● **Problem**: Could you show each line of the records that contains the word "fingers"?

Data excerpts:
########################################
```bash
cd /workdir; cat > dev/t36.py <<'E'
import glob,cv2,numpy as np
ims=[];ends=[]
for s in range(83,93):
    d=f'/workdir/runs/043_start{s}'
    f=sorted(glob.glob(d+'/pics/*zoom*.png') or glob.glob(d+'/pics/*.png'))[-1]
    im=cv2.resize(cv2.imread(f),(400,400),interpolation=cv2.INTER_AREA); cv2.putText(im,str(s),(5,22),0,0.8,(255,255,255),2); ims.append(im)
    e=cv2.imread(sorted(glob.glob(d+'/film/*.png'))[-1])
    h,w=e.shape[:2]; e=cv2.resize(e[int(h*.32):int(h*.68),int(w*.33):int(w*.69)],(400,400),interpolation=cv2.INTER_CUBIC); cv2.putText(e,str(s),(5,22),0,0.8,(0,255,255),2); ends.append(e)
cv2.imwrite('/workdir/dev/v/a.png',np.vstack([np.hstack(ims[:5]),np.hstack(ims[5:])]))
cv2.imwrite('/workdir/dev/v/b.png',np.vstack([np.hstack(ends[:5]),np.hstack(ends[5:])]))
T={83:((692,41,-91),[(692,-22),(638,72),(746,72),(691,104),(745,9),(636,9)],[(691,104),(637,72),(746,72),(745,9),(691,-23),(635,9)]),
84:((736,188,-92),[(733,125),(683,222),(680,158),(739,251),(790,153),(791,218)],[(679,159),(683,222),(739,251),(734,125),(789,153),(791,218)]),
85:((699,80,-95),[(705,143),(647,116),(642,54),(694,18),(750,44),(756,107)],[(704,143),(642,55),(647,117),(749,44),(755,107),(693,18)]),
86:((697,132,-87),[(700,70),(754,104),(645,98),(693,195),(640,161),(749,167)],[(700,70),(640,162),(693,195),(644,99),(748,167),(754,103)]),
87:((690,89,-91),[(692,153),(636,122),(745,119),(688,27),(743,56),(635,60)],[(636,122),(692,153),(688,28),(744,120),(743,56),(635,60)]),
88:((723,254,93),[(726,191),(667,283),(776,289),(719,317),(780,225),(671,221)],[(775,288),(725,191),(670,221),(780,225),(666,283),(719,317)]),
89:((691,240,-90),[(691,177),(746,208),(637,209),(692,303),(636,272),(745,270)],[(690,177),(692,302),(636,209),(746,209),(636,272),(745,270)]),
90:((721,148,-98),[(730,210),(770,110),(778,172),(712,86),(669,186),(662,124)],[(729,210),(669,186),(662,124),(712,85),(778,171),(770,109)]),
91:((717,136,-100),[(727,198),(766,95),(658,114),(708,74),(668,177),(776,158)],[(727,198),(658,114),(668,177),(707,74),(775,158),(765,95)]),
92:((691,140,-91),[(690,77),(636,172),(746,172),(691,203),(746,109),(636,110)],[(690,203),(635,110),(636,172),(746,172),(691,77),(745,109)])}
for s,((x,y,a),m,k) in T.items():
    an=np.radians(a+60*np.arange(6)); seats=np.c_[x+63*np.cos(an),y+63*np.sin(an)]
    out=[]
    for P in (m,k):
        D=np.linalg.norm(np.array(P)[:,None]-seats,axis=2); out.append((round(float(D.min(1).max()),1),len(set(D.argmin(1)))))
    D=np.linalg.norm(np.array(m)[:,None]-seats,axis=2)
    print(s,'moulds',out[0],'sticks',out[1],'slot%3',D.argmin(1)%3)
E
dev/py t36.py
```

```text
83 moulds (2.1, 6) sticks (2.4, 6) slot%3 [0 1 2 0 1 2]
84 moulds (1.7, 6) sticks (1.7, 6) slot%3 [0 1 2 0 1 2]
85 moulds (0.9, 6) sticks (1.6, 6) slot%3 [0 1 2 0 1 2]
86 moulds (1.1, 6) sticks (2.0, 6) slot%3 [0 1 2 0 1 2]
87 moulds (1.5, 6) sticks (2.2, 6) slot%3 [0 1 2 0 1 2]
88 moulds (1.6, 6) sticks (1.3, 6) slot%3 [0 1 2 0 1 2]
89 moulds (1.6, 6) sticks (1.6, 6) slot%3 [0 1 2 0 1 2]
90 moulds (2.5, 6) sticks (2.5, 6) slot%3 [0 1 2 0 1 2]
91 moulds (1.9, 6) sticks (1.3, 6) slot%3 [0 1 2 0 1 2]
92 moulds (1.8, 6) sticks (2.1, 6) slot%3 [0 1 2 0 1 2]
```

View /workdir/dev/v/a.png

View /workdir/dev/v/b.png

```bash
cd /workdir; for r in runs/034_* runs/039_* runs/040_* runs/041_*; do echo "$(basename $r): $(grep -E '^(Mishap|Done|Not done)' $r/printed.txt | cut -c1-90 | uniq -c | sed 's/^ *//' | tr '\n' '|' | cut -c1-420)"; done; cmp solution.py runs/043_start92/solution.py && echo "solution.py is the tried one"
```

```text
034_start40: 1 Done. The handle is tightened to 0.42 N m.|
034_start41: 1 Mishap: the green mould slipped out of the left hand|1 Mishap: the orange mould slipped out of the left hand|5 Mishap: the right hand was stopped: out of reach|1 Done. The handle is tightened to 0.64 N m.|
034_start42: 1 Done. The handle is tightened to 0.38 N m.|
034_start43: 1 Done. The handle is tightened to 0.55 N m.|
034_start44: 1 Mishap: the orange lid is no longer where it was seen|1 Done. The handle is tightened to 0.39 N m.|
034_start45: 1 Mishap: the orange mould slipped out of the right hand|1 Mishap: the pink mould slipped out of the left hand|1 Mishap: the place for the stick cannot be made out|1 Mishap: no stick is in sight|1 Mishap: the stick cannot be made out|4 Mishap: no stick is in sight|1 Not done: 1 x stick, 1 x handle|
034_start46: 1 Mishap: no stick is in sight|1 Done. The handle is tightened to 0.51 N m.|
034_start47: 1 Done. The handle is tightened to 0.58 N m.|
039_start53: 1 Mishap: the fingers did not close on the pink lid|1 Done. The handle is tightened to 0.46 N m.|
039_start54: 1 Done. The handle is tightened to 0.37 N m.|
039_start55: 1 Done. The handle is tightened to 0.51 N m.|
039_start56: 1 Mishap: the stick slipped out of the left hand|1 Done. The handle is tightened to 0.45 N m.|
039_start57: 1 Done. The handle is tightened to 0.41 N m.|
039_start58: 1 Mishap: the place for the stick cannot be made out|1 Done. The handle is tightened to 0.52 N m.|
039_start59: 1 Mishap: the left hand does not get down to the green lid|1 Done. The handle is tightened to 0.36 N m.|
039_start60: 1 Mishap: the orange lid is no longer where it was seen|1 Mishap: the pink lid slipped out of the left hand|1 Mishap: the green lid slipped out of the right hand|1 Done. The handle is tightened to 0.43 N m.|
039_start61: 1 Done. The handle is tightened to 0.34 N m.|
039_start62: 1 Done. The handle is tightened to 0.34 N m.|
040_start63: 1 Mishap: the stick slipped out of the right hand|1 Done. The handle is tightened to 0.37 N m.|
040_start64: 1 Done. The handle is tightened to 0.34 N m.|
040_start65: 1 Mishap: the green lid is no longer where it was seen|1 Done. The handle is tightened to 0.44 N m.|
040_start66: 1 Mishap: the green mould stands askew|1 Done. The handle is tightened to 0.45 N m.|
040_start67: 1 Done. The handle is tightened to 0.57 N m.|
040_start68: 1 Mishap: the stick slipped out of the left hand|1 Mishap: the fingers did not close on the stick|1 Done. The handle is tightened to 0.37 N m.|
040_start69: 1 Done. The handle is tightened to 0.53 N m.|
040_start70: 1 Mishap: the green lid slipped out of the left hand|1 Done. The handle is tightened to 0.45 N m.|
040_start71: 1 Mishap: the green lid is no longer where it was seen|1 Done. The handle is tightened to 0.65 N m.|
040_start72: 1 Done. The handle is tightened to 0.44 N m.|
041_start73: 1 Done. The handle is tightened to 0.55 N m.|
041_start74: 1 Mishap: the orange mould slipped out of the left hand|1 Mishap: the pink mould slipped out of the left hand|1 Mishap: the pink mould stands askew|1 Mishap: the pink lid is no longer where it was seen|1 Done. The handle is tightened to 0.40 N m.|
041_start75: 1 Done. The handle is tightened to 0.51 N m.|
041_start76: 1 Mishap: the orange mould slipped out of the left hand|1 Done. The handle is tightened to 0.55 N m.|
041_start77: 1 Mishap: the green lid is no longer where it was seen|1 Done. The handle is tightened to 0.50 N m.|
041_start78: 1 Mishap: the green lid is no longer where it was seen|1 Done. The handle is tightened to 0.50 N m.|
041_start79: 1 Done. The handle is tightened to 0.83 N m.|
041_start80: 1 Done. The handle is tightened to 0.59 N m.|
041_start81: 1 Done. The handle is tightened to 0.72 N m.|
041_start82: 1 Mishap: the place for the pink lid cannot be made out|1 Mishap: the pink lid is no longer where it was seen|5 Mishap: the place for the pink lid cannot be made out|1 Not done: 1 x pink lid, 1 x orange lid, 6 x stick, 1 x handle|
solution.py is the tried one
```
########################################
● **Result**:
039_start53: 1 Mishap: the fingers did not close on the pink lid|1 Done. The handle is tightened to 0.46 N m.|
040_start68: 1 Mishap: the stick slipped out of the left hand|1 Mishap: the fingers did not close on the stick|1 Done. The handle is tightened to 0.37 N m.|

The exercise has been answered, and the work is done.